Abrams made waves years later for urging Trump, who he never expected to attain power, to fire people in his government who would oppose him having a role in the administration he advised Republicans to prevent from existing. Then, in 2019, Secretary of State Mike Pompeo announced his appointment to run Venezuela policy, casting him as a “perfect fit” in a statement backing Guaidó.
Since Abrams assumed office, Guaidó — a 37-year-old novice lawmaker who became president in January 2019 after Maduro’s legal term expired and the legislature voted him into the post — has become increasingly prominent in Trump’s Venezuela policy. Guaidó personally attended Trump’s State of the Union address as a head of state guest this year, receiving a standing ovation. With the United States leading, most nations in the free world have recognized his legitimacy as president.
Guaidó became president as member of Popular Will, a political party that is a full member of the Socialist International. He has since left the party, citing his obligations as president.
Multiple polls taken of the Venezuelan people this summer found that most do not support Guaidó. The Venezuelan polling firm Meganálisis found in July that 78.8 percent of Venezuelans would like to see Trump stop supporting Guaidó. A month later, 82.4 percent of respondents told Meganálisis that they believed Guaidó had “deceived” Trump into supporting him.
Former National Security Adviser John Bolton, one of Guaidó’s biggest supporters in the Trump administration, claimed in his “tell-all” book that Trump himself had reservations about the “kid” being too weak for the job.
María Corina Machado was elected to Venezuela’s National Assembly as a conservative lawmaker in 2011, under dictator Hugo Chávez. In 2014, following Chávez’s death, Maduro’s soldiers chased her out of her own office, attacking her with tear gas until they got her out of the National Assembly building and refusing to let her in again. She has not been able to tend to her job since and instead focused on organizing conservative opposition to Maduro. Machado has suffered several physical attacks since her expulsion, including a gang beating with sticks and pipes in 2018.
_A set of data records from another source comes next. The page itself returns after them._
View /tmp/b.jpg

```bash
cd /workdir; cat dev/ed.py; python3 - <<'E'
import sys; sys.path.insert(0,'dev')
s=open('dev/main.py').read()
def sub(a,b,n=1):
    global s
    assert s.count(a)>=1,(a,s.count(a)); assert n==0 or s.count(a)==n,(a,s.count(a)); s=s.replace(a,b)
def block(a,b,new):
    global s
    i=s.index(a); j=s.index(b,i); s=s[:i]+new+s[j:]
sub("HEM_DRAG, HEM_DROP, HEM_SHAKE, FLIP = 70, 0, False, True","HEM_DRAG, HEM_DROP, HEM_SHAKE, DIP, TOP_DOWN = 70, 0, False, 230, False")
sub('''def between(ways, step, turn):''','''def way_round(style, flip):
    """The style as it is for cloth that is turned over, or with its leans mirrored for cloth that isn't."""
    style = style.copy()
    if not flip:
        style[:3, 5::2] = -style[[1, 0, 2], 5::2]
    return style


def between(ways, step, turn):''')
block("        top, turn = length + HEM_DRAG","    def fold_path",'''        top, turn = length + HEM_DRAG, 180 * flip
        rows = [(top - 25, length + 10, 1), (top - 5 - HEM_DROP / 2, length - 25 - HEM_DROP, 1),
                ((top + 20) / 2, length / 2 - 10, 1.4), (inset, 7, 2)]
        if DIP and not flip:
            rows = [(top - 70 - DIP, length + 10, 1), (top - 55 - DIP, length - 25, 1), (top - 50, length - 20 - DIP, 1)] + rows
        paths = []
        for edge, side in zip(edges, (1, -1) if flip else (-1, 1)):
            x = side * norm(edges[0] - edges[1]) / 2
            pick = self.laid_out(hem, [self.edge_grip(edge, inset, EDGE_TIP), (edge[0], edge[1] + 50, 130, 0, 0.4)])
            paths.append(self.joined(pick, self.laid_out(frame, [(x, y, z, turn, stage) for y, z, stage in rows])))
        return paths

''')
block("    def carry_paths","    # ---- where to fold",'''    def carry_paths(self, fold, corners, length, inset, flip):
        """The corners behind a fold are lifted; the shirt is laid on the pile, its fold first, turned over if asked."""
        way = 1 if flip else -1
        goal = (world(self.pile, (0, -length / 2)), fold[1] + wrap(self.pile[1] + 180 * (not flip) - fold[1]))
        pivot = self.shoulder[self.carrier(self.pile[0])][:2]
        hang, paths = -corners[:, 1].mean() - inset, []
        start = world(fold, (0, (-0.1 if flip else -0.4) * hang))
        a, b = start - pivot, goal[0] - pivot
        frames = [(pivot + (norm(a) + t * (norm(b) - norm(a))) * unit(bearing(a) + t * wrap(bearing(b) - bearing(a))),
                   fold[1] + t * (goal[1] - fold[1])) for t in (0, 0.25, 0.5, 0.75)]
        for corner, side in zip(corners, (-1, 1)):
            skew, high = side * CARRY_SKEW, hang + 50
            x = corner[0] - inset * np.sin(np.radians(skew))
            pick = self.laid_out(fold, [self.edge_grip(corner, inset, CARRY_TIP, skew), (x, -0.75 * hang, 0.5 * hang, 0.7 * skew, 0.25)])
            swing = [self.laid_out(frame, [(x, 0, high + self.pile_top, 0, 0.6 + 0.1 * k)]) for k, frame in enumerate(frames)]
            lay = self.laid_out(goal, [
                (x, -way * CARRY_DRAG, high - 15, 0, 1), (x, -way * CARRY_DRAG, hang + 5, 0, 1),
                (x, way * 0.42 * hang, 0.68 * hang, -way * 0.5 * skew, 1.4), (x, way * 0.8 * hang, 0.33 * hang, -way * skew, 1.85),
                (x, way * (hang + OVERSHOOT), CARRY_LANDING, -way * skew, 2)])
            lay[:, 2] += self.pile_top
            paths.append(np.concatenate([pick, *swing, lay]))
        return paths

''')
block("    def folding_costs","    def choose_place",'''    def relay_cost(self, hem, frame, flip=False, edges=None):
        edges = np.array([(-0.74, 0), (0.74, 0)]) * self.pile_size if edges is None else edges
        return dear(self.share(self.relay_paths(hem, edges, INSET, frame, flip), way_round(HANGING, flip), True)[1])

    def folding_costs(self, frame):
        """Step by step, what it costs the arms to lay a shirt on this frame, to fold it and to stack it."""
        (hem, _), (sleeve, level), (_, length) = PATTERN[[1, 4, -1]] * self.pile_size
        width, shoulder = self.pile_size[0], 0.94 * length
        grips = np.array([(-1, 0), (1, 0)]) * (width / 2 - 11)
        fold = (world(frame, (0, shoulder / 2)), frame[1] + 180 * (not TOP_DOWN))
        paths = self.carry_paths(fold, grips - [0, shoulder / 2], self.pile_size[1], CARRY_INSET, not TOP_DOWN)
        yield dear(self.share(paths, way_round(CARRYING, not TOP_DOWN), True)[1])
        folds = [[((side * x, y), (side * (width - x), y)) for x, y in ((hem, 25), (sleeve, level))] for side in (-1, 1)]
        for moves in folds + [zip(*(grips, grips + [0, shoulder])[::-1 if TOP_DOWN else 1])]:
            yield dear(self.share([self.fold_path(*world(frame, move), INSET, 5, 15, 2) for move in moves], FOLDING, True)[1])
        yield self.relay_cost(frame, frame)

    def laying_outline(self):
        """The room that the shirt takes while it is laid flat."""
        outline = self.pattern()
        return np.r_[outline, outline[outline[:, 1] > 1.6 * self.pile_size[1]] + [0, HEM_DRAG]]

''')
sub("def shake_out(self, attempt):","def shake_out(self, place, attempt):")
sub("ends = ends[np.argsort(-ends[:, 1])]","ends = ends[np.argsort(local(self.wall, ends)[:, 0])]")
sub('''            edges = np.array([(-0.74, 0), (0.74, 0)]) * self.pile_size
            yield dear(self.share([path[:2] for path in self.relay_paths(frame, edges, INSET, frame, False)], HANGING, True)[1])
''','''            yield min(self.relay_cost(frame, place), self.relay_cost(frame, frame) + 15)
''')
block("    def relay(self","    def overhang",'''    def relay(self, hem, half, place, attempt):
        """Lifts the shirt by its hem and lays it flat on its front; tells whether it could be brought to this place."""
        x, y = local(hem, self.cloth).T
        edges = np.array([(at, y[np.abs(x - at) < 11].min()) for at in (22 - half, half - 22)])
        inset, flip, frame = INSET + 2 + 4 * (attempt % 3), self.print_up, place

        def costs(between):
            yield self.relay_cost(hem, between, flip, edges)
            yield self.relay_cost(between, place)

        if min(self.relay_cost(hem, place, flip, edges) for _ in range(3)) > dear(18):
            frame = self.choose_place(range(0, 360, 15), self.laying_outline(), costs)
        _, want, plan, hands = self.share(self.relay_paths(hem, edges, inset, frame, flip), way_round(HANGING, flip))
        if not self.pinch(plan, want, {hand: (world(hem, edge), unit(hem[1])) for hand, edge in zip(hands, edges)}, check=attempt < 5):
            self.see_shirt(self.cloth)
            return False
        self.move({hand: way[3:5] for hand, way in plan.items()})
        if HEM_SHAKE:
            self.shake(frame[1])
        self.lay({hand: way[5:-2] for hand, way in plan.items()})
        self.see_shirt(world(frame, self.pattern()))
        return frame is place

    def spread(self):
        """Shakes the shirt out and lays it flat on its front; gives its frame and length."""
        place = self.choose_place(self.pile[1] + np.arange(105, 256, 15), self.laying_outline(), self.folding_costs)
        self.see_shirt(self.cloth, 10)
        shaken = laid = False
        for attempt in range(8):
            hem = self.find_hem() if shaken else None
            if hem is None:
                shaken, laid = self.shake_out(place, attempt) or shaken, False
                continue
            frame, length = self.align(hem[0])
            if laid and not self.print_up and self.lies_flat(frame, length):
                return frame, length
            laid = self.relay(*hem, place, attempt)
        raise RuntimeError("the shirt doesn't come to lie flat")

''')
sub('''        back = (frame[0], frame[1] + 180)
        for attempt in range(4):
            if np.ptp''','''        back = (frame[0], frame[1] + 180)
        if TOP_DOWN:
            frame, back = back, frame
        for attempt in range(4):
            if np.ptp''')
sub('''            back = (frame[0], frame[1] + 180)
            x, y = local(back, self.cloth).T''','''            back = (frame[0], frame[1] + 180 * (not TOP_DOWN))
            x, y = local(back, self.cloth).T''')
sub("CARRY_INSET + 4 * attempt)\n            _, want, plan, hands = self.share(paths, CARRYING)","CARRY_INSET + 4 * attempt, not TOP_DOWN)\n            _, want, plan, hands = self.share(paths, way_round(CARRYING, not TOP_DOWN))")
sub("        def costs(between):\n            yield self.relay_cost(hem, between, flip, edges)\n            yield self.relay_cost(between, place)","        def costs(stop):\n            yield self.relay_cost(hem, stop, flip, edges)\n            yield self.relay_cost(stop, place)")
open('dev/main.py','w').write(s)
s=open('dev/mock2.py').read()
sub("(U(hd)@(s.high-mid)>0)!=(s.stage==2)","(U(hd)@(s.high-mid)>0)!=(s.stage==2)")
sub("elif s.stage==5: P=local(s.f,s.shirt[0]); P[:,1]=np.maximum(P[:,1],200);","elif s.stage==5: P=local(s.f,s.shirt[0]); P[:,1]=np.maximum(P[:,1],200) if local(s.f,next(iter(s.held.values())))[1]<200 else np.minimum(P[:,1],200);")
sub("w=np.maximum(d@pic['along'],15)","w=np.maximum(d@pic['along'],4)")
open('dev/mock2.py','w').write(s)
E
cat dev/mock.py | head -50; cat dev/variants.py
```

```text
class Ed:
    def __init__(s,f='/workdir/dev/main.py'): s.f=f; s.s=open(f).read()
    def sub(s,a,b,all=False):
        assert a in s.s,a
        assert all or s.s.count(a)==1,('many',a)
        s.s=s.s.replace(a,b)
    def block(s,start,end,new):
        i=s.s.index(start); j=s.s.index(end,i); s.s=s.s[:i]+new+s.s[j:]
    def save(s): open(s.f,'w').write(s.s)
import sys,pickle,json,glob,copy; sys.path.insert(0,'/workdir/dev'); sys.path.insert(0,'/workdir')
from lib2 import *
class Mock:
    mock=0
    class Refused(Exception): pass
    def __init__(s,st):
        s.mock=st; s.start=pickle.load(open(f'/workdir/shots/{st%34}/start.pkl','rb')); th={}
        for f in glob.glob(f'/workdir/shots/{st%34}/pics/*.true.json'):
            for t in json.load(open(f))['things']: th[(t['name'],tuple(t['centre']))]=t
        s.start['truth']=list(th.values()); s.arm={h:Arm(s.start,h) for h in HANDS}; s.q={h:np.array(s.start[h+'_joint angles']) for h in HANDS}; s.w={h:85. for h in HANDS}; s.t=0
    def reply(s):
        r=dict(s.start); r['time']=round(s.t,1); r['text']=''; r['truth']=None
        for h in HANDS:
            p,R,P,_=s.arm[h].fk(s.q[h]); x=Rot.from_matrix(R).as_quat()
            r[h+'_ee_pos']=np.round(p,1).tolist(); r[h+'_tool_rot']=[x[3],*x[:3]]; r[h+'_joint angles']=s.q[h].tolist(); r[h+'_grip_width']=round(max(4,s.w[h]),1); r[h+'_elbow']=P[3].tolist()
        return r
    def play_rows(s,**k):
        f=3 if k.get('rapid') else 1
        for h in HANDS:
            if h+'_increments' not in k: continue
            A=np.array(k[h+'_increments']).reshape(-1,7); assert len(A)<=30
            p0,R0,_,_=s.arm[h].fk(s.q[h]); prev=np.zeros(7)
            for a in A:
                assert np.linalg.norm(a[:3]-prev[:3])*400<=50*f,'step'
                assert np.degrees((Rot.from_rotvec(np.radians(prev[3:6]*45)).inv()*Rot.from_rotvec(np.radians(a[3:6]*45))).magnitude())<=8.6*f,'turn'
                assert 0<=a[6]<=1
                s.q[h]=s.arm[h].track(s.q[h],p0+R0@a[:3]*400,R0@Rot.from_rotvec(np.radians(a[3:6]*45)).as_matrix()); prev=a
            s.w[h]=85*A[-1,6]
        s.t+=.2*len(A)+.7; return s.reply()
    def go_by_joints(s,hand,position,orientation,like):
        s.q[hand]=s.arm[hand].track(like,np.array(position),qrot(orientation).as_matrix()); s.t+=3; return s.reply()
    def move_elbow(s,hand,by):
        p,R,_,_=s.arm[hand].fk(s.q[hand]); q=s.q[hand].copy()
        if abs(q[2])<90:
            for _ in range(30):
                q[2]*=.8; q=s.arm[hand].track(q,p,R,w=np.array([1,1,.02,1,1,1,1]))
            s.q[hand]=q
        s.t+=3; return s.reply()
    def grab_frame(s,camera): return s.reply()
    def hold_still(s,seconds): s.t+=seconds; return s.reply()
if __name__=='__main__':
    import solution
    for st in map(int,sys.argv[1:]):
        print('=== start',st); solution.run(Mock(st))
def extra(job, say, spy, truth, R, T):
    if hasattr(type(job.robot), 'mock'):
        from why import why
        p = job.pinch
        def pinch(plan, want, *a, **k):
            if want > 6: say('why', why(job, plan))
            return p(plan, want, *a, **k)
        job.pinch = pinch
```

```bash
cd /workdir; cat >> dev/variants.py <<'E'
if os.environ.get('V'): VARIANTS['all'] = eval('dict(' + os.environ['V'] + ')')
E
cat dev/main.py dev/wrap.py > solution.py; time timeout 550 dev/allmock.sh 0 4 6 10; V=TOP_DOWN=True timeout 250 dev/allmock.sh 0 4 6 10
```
She rejected Guaidó’s attempts to dialogue with Maduro last year using nearly the same language with which she rejected his current scheme.
“All us Venezuelans understand that, before a criminal regime, has repeatedly lied to society regarding dialogue, this [the negotiation] has generated enormous concern,” Machado said in May 2015. “It is clear that they mocked the Vatican and Pope Francis. On another occasion, they did it to the foreign ministers of Mexico and Chile. … Every time there is a situation of enormous pressure on the regime close to creating a rupture, these dialogue incentives appear with the only objective to dim and pacify society and internal pressure.”